After-Thoughts of Indieday

I’m glad to hear Indie Day was a great success, read the brilliant overview by Kirsten.

As I need my beauty sleep after work, I rocked up in the afternoon unfortunately as it was all winding down, so it’s unfair for me to assees it.

But I think the event is difficult to assess visually as we tend to think of an event happening in one place, whereas the idea here is to wander the fantastic array of independent shops we have in Devizes. Ergo the event will never look as crowded as a festival, as folk are dispersed throughout town; hopefully in the shops!

I was disappointed by unannounced changes in the performance times, as I arrived an hour too late to catch the brilliant Will Foulstone. But I am pleased to hear the piano will stay in the Shambles for free usage. This is exactly the sort of thing The Shambles needs.

The only method of measuring the success of the day is via the footfall and sales of the shop owners, and I hope they did well. Yet the most important point, I think, is that using independent shops is not for a special day, rather we consider shopping in them every day.

Taking it for granted is damaging, we’d be sorry to see any of them have to close. Yet lockdown has strengthened the position of internet shopping, and without overheads the price war obviously is one-sided.

I only need to think of the reaction of people from out of our area, say builders working on houses, or tourists who take photos of me on my way home when either see an old fashioned milk float drive past, to know how privileged we are to live in an area where traditions die harder than other parts of the country.

There are times, I confess, where some traditions are unwelcome in today’s society where we now see the bigger picture, or methods have changed for the better. There is no need to hunt foxes, any more than a need to send children to work in mines or up chimneys, for example. There’s many elements which are questionable about continuing traditions, our anarchic attitudes towards others, be they from other ethnic backgrounds or ways of life, and our failure to integrate new technologies to aid us, or failure to understand political corruption. But the concept of wandering a high street, the bell above the shop door ringing, and a welcoming smile isn’t one of them.

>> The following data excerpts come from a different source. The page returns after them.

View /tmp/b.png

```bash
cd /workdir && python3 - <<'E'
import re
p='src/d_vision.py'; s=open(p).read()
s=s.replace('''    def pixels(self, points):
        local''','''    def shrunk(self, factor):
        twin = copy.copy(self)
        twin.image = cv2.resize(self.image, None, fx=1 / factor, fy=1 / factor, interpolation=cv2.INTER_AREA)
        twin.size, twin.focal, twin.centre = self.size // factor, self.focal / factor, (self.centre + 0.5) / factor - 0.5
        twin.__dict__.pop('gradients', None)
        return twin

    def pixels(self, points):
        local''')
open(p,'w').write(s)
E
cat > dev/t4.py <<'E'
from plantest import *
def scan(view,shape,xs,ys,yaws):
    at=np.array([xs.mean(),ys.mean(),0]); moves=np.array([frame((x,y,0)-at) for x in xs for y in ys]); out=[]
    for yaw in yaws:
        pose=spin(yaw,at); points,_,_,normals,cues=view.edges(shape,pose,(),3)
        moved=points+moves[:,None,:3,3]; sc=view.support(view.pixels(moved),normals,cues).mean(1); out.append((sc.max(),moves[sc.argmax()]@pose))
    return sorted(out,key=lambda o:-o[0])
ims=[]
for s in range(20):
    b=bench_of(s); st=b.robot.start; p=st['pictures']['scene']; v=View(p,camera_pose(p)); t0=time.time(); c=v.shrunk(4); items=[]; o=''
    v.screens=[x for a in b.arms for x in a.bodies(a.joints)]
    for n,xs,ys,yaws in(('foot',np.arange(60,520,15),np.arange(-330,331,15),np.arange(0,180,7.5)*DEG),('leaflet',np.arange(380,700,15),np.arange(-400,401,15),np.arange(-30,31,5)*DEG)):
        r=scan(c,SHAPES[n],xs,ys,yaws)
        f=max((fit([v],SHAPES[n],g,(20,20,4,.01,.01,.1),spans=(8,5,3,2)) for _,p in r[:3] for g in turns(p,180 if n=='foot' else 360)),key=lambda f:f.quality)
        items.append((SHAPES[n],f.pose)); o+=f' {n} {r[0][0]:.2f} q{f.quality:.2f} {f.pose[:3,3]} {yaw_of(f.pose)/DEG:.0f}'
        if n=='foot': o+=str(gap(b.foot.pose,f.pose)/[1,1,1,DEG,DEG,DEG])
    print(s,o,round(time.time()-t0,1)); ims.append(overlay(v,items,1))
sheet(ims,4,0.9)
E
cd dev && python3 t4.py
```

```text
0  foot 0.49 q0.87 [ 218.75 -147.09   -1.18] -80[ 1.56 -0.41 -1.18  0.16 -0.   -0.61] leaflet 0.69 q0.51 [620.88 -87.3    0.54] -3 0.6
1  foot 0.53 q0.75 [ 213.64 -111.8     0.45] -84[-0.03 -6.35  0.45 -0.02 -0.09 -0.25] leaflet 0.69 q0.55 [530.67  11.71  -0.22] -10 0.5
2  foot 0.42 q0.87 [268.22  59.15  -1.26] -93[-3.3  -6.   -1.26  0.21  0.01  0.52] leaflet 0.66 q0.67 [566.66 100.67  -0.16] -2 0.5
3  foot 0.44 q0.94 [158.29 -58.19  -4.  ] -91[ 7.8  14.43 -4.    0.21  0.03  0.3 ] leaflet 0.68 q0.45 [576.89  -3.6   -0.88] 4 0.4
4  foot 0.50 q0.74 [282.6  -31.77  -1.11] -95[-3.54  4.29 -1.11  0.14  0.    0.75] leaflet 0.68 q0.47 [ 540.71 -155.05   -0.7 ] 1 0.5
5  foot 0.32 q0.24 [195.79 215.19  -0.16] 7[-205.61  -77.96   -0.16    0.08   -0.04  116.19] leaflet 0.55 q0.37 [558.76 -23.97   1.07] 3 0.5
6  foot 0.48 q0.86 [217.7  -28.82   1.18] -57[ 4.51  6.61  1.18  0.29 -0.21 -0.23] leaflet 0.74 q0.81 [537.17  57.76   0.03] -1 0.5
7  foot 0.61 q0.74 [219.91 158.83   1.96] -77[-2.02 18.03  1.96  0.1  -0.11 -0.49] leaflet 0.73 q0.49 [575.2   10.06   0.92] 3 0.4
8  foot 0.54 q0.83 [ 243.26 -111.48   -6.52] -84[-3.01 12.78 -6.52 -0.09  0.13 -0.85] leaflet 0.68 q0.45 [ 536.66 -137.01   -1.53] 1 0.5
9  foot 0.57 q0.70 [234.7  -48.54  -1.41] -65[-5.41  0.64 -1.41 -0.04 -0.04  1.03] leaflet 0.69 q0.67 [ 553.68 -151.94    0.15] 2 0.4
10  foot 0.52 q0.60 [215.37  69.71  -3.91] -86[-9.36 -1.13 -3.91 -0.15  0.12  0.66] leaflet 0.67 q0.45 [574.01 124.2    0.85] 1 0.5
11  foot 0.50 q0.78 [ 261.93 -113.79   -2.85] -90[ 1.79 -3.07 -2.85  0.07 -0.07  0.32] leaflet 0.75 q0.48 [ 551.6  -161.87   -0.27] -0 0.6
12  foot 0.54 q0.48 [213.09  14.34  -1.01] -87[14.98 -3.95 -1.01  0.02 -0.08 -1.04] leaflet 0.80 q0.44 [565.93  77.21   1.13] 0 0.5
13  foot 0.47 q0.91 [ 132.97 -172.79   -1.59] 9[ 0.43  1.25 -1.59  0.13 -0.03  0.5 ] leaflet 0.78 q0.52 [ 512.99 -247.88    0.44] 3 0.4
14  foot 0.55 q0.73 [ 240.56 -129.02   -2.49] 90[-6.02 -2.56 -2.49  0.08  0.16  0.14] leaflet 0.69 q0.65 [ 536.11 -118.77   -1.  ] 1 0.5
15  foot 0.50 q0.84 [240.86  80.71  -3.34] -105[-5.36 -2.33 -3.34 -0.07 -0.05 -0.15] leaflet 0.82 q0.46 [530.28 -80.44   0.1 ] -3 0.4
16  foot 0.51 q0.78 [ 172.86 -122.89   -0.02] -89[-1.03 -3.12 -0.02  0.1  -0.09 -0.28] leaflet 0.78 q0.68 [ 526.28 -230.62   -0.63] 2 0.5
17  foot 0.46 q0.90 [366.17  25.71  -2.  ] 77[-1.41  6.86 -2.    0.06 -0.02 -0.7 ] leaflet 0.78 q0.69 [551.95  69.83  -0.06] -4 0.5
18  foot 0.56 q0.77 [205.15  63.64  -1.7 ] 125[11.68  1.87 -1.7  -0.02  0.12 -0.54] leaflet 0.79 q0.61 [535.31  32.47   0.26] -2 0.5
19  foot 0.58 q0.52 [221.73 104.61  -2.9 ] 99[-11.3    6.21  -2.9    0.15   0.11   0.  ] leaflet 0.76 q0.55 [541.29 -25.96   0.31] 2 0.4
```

The high street must look to methods of retaining the reality of real life shopping by providing what folk want, be it cafe culture, bustling markets, which is precisely what Devizes captures so well. Compare and contrast this with the dull experience of a large town shopping mall. I can think of nothing more mundane than wandering through these samey monstrosities of mass commercialism, there’s no individualism, there’s nothing unique or inspiring. Precisely why they have to slap names on them, like “village” or “park” to make them appealing. They’re not villages or parks, call a spade a spade; they’re shopping centres!

Anyway, I bagged me some local scrumpy, from Lavington’s Rutts Lane Cider stall at the Farmer’s Market, so there’s no need for me to be negative! Though, if you find typos here this morning, you know who to blame!

Went to IndieDay, shopped local, came back home with the loot….

I am a Rutts Lane Cider drinker, it soothes all me troubles away, Ooh arrh, ooh arrh ay, Ooh arrh, ooh arrh ay!

Long live the traditional shops of Devizes, I say, but only if we support them will our saying be worth their weight. Well done to the organisers of this great day.